Locals often disagree. In Chicago, former parishioners at Saint Adalbert’s in Pilsen have been fighting the archdiocese’s planned sale of the closed church to a developer. Last year, the local alderman threatened to downzone the church property, reducing its value to developers, and its Pietà had to be moved from the church with a police escort. It’s a frequent conflict, even when the money goes to shore up the church’s mission elsewhere (the Pietà was moved to a nearby church), in part because many closing churches are in gentrifying neighborhoods where there’s both an opportunity to cash in and a fierce attachment to symbols of the past.

Still, better to have an empty church in Pilsen than in Ottumwa, Iowa, a city of 25,000 that has recently seen eight churches close. Or Gary, Indiana, which Reinhard says has 250 empty churches. There are now a handful of initiatives, like Partners for Sacred Places, that help churches, communities, and city leaders figure out how to make an abandoned or underutilized church work for everyone.*

Another of those undertakings is Church Buildings for Collaborative Partnerships, a grant-funded project at the Episcopal Diocese of Indianapolis. “The culmination is finding natural partners in the community, religious or not, and inviting them into our spaces,” said Brendan O’Sullivan-Hale, an administrator at the diocese. He cited a church in New Harmony, Indiana, that successfully raised $50,000 from its neighbors to pay off its mortgage. “It’s hard to say to newcomers, ‘Come join us, and by the way, we owe all this money,’ ” said Linda Warrum, a church member who led the fundraising, at a ceremony to burn the mortgage note. “Now we can simply say, ‘Oh, yes, come join us and let’s work together. Let’s do this.’ ”

O’Sullivan-Hale made the case against funding church business by selling property. “We owe a debt to our ancestors,” he said. “The church did a good job of acquiring prime real estate, and there’s value to communities in real estate being controlled by an organization without a profit motive.”

Indeed, pastors are not real-estate developers (and a good thing too). But if they do decided to sell or redevelop, they also have to contend with the simple question of the architecture. Like aging office towers, aging churches are challenging conversion targets subject to inflexible city rules. It’s hard to renovate them for other uses.
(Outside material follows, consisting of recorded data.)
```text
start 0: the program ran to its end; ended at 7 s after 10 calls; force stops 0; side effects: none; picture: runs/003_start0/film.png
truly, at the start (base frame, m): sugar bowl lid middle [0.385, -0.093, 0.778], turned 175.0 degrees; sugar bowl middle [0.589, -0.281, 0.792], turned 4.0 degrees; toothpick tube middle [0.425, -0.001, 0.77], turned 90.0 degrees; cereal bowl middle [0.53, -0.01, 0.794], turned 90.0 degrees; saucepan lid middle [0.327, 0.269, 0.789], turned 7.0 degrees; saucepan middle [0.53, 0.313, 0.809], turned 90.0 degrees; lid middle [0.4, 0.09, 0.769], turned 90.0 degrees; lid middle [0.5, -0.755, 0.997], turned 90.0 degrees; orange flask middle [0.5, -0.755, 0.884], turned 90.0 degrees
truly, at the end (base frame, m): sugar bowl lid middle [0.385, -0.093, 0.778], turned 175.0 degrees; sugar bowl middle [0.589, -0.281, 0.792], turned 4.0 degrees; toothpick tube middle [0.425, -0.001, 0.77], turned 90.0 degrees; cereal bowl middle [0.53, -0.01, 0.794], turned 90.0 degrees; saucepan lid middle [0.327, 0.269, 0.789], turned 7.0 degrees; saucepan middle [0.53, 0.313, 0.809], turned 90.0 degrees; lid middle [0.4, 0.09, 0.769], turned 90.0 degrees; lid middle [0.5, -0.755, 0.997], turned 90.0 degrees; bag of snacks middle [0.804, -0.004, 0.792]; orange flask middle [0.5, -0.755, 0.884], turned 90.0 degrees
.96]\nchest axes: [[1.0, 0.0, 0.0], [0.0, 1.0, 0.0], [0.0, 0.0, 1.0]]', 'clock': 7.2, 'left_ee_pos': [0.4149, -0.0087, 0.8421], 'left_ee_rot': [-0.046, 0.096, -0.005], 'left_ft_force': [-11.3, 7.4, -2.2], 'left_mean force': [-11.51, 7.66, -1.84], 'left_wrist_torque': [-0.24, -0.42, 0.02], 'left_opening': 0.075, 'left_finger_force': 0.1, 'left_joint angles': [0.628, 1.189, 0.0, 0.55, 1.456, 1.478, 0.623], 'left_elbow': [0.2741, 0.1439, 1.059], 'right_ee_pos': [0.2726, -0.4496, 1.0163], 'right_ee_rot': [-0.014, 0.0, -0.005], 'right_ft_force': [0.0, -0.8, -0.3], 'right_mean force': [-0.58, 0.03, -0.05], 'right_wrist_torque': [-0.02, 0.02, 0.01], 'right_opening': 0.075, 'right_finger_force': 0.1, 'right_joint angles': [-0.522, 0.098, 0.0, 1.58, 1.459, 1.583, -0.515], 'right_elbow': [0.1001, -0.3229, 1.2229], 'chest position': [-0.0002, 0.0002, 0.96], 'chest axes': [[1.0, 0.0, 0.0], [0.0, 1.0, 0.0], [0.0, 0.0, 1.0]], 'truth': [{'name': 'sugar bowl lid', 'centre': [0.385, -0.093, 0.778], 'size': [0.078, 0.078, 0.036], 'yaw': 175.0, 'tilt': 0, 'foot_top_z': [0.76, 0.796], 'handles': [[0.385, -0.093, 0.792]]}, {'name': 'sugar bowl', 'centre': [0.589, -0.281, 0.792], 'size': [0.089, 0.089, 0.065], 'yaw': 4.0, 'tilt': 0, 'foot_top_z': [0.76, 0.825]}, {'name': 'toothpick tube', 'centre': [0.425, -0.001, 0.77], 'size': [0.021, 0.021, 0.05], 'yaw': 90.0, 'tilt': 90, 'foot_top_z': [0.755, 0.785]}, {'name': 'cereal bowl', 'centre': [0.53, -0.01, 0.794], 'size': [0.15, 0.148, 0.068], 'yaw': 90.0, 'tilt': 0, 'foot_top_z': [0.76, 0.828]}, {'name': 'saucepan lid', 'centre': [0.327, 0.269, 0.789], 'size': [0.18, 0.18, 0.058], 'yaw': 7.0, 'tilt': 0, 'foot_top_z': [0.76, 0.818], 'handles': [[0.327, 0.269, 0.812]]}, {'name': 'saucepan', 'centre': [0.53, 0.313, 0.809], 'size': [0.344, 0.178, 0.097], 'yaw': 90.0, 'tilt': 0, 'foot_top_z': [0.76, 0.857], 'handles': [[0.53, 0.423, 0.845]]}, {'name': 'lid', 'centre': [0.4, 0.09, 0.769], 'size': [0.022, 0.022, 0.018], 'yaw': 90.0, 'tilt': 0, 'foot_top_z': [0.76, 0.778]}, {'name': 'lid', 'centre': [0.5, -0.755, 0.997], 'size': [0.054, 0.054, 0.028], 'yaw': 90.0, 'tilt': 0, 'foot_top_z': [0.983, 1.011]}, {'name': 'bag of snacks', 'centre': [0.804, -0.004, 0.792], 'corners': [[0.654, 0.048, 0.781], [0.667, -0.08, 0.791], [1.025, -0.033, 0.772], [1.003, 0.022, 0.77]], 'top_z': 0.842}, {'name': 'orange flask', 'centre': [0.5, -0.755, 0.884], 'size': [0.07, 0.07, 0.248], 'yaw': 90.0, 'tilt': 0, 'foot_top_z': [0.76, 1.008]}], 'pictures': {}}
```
What’s more, they often have enormous significance even for neighbors who never set foot inside; they are fixtures of the town skyline and often, in their second life, house functions (like theaters) that can have trouble finding affordable, ample space elsewhere. Landmarking and zoning restrictions can prevent demolition and preserve the building, the memories associated with it, and its future potential. But that’s a smart path forward only if a new operator can take over before the repair bills mount into the millions of dollars—and often, before the congregation shrinks to a few dozen people. At that point, an aging house of worship may simply become—for both a church’s broader mission and the city itself—too heavy a cross to bear.

Correction, July 14, 2023: This article originally misstated that Partners for Sacred Places is based at the University of Pennsylvania. While it has worked with the university, it is not affiliated with Penn. The article has also been updated to clarify that not all churches in the program are abandoned.